I don't think so. It is the core of it all. If there were not claims about the sacred or divine character of Jesus, we wouldn't even bother ourselves to discuss such picayune individual.
Divine or not, describing him as "picayune" is simply an aberration of reality. Sure, he was Jewish hobo..... a Jewish hobo who defied authority, inspired countless masses with revolutionary teachings, and supposedly started the largest religion on earth, known today as Christianity.
Whether he was God, and whether he even existed is completely irrelevant. Point is, we have an entire book illustrating his teachings and feats. These teachings and feats have led billions into submission. Certainly worthy of discussion.
Maybe he was not perfect. So what? All people converge into hypocracy at one point or another. There is no reason to deny the general wisdom of his principles.
Ghandi, MLK, and Mandela all likewise defied their own principles from time to time.
No. The "questionable" are literal, immovable as rocks.

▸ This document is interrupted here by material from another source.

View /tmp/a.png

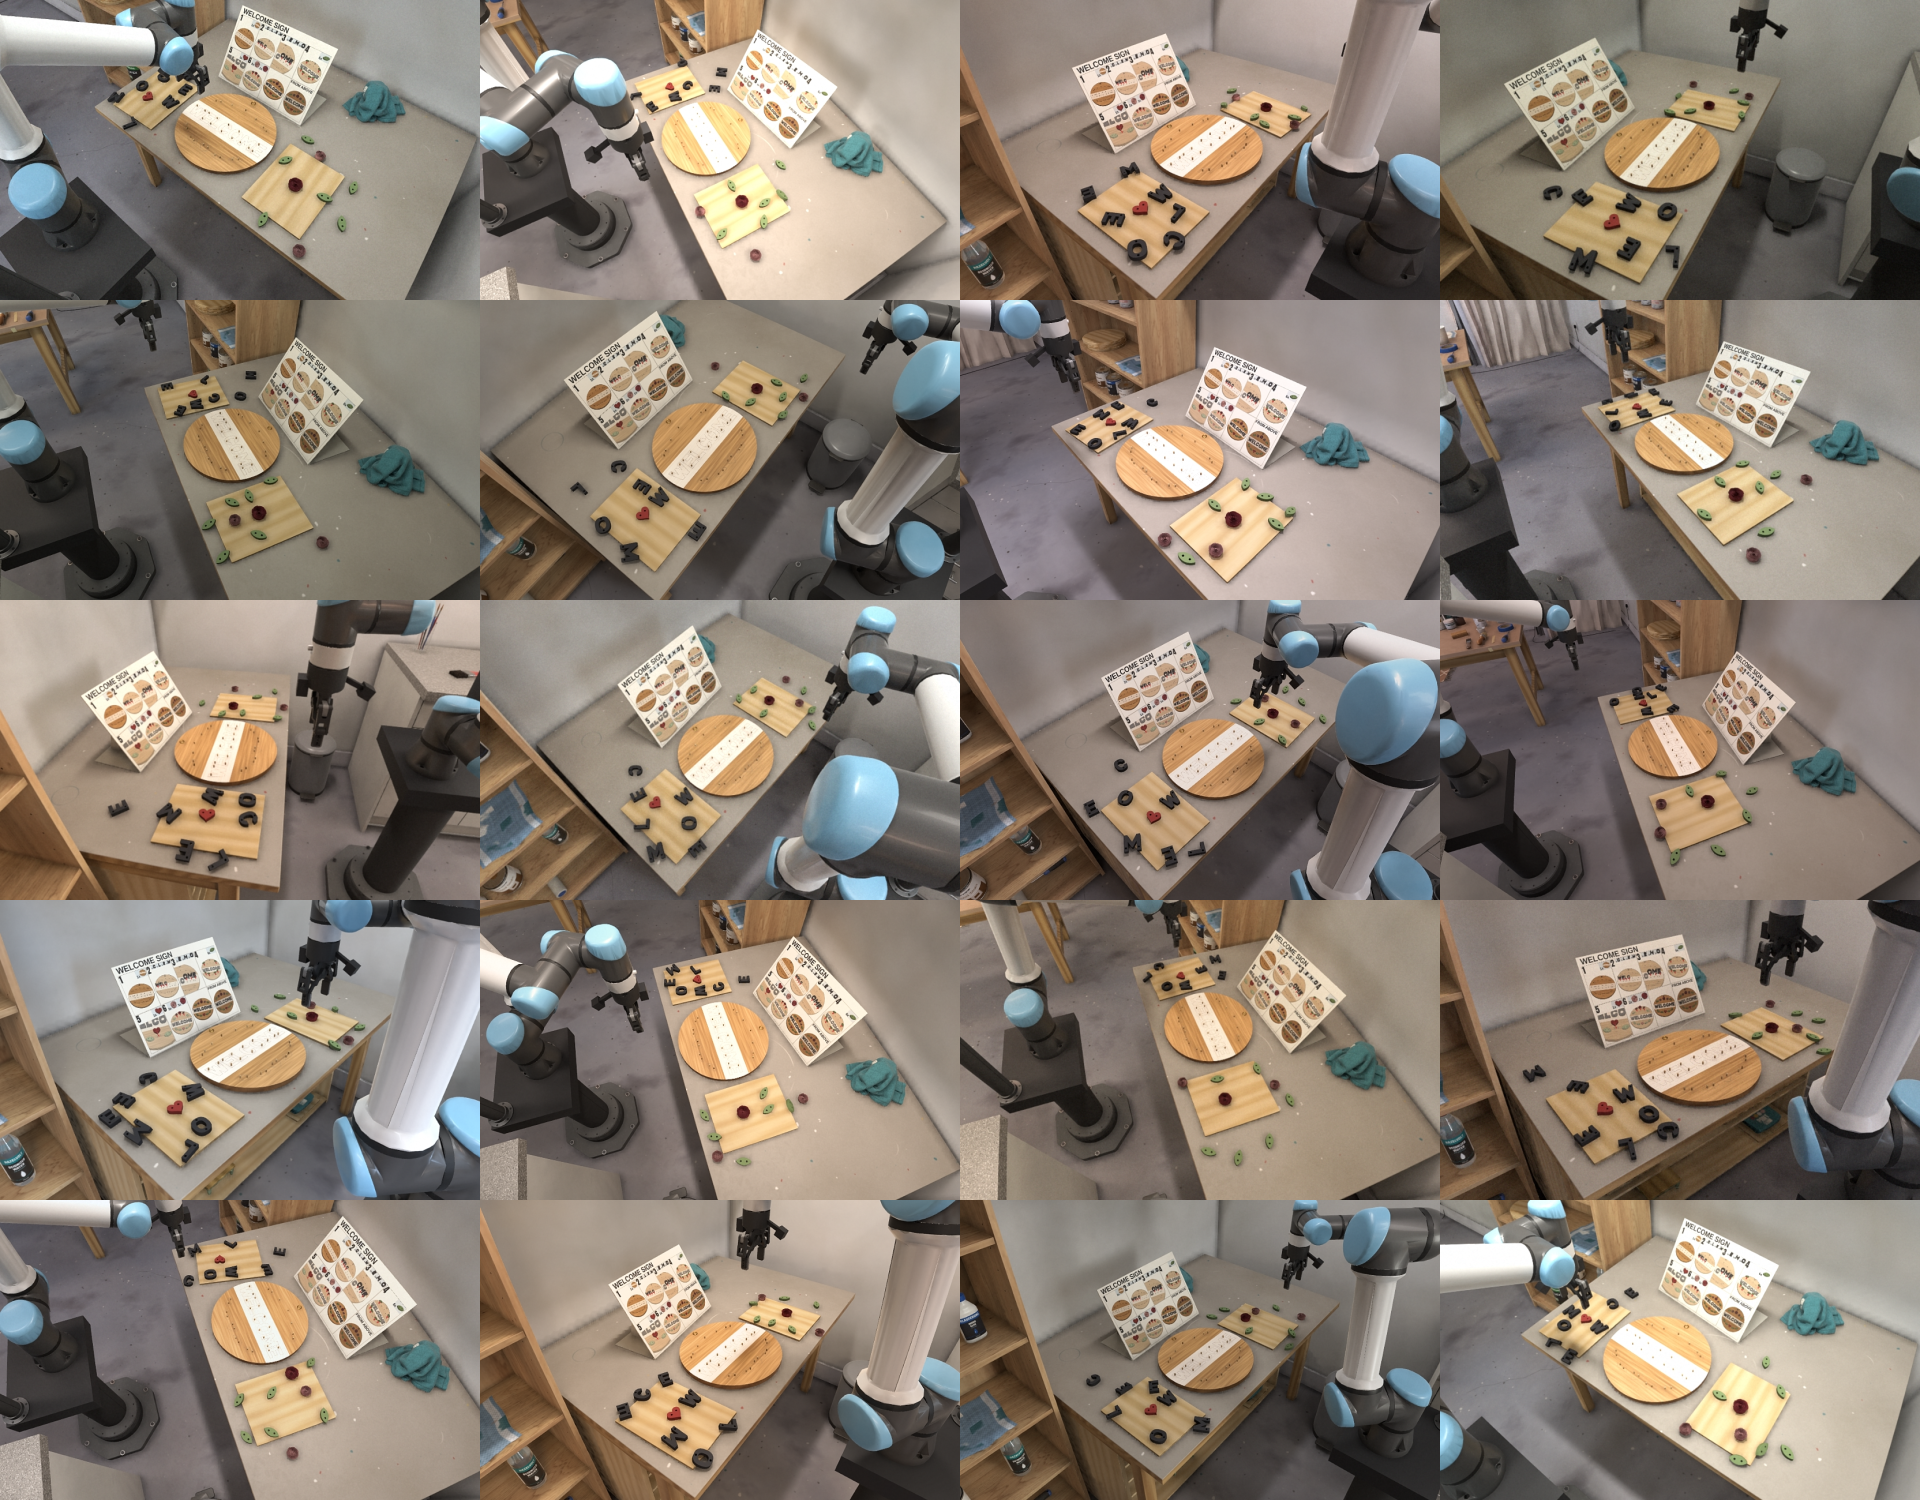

You have not sufficiently shown them as such.
A couple lines above you stated that "many interpretations can be proposed". Why the reversion back to absolutism?
You are basing on interpretations and pleading context, not acknowledging literal meaning.
Why would I acknowledge literal meaning in
figurative scriptures?
In your undying effort to smear this man's moral credibility you have developed the knack for picking and choosing interpretations that best fit your cause, regardless of contextual accuracy. All Greek/Jewish experts agree that the verses in question are metaphorical. If you were to take an unbiased stance on the issue you would probably agree.
You believe that Jesus is not divine, yet you
continue to hold him to an impossible ethical standard. Such is the paradox of your position.
As we saw, Jesus himself is portrayed as violent and selfish sometimes, not only in sayings but in acts.
Who of us isn't?
It is deceptive to take a handful of verses to define the man's character while completely ignoring the bulk of his actions and teachings.
Ethics depend on freedom. If your ethics depend on the commands of a divinity, the only ethics derived from that link is the compliment of the commands: you are ethically coherent only by following the command blindly. No cogitation involved. From this point of view, the Bible is an unethical book as a whole, except for the meaning presented.
No one ever did anything moral without choosing to conform to a preset standard, or without the promise of something in return (even if it is just a warm fuzzy feeling).
No. The followers believe the lie and kill in the name of that delusion. Remember Lennon: what if they declare war and nobody go? Then, there's not war.
What does this change? The greed and intolerance is still the basis of the lie.
So a religious war is also limited by the gullibility of it's effectuators? That goes for any war. Case in point- the war in Iraq.
I don't even think religion and instinct are related in the way you suggest.
Then it is a mere coincidence that religion appeared in direct correlation with the formation of independent thought?
The human quest for truth extended into the spiritual when the material world failed to provide answers.
Is it also a coincidence that the concept of "God" was individually formulated by each independent culture at the dawn of modern man? People thousands of miles apart, who could not even attest to each others existance each had their own God(s). The belief is present in every bloodline.
Instinct. An inborn pattern of behavior that is characteristic of a species and is often a response to specific environmental stimuli. God(s) are an inborn characteristic of all human cultures.